A Discrete Dendrite Dynamics Model for Epitaxial Columnar Grain Growth in Metal Additive Manufacturing with Application to Inconel

Abstract

Abstract Epitaxial columnar grain growth is a prevalent microstructural feature in the additive manufacturing (AM) of metal components such as Inconel, with cubic unit cell crystal lattice structure (face centered cubic (FCC) or body centered cubic (BCC)). These columnar grains evolve from the partly molten grains in the substrate or the solidified metal. This work proposes an efficient model to simulate the competitive growth of epitaxial columnar dendritic grains. The proposed model tracks the dynamic changes in the dendrites emanating from discrete points along the solid/liquid interface of a quasi-steady melt pool (MP).
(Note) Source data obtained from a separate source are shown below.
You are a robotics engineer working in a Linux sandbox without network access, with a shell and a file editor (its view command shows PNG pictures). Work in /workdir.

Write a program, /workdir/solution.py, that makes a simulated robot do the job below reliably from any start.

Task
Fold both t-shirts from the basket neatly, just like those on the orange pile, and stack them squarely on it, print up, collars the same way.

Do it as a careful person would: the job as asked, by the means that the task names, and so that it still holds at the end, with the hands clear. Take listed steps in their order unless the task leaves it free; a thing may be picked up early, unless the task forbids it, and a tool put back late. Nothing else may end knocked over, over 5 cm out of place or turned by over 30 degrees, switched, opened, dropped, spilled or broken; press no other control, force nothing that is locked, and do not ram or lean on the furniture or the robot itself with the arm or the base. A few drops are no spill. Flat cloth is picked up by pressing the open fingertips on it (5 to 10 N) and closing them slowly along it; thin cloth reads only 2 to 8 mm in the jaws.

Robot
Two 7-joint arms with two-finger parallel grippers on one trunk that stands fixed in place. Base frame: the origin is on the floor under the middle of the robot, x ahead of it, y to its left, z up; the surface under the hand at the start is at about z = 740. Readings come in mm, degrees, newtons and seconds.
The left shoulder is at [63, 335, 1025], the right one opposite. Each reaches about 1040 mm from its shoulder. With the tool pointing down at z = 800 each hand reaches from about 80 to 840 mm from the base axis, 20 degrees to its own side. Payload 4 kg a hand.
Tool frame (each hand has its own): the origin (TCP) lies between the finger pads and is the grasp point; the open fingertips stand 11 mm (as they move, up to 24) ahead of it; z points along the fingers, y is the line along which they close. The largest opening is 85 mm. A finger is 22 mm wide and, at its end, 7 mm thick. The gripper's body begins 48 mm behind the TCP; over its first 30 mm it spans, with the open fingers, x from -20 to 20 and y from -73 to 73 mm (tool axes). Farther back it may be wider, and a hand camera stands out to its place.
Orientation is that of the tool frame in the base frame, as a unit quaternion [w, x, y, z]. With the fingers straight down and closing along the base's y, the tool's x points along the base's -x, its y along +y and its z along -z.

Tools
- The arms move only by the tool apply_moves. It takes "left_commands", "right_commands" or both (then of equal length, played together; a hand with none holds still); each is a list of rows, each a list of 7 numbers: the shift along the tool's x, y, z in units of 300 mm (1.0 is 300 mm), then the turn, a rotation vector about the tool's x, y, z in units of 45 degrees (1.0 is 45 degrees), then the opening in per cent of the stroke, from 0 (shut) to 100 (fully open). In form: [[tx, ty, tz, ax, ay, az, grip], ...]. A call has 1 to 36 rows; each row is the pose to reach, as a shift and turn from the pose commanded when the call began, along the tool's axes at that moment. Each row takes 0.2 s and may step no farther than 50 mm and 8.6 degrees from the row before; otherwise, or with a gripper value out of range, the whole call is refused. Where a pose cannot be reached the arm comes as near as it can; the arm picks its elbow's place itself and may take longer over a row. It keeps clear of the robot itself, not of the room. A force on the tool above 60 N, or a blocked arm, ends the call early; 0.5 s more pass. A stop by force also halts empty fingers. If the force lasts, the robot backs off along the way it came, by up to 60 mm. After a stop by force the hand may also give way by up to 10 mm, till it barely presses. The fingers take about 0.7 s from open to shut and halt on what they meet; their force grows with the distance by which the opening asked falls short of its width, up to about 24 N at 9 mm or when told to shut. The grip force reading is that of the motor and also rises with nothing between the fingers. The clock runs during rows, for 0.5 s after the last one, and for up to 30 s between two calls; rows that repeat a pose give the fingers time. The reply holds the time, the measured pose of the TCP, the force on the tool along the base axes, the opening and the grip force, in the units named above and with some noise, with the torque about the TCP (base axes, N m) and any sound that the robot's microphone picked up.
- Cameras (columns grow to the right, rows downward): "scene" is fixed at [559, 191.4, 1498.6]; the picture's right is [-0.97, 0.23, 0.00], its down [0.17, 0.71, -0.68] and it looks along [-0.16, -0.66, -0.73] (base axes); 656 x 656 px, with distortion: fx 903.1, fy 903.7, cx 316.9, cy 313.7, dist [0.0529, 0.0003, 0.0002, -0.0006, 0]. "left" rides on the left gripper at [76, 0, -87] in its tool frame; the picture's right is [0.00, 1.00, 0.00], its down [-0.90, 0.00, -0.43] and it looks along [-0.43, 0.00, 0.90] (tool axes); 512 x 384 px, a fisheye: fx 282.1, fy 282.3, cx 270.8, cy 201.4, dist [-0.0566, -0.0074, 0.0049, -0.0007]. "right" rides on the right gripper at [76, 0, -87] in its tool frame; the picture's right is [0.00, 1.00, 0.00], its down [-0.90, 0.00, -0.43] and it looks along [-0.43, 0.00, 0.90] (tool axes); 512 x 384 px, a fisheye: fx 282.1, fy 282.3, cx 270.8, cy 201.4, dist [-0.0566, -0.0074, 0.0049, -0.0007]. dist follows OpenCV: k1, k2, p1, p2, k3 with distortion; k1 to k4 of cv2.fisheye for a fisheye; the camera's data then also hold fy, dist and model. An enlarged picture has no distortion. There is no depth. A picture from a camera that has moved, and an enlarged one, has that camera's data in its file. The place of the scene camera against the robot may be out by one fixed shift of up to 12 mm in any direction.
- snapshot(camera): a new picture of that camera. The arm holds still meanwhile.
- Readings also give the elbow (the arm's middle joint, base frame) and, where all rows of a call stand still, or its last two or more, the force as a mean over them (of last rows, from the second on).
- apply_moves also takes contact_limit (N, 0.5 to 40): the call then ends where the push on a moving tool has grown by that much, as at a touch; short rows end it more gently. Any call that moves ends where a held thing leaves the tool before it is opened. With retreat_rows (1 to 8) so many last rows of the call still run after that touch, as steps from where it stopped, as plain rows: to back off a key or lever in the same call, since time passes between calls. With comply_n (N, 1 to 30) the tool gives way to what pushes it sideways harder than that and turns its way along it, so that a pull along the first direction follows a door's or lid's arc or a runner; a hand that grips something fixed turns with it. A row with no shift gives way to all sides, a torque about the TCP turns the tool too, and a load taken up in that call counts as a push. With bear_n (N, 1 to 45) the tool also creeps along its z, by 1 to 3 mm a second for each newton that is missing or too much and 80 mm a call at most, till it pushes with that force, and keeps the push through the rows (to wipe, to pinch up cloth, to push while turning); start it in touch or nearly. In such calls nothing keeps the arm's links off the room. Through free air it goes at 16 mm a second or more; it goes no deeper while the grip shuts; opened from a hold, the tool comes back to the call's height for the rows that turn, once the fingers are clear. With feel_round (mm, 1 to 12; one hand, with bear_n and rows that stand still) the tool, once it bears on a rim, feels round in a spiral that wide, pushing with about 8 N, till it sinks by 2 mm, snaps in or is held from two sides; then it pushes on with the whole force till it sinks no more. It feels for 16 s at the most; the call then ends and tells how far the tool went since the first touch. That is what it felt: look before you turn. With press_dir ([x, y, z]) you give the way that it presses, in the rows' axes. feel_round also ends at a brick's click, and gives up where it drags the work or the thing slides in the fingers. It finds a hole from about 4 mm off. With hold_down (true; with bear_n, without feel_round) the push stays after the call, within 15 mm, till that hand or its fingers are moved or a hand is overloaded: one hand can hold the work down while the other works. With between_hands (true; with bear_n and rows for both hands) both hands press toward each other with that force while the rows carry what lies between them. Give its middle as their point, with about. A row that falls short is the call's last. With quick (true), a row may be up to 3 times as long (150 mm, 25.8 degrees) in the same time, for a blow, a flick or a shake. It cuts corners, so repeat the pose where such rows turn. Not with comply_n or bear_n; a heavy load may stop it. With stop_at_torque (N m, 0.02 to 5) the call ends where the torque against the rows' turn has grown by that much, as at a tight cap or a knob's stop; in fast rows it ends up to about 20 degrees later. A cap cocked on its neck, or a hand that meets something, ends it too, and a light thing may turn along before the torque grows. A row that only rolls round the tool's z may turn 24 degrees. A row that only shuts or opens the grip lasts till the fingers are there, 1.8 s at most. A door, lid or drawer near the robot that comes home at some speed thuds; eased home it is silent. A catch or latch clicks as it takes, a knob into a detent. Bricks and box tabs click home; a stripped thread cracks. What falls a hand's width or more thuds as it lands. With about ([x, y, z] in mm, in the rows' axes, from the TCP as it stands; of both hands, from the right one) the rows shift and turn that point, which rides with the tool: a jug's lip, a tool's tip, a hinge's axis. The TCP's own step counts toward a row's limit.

These dynamic changes include convergence and divergence of growing dendrites. The model is extended to predict the microstructure of large 3D parts and experimentally validated by comparing the simulation results for laser powder bed fusion (L-PBF) and wire-arc additive manufacturing (WAAM) processes. The microstructure and pole figures are predicted for Inconel 718 samples produced by L-PBF and Inconel 740H samples produced by WAAM processes. The model predictions compare well with the observed microstructure and pole figures results for both the L-PBF and WAAM processes.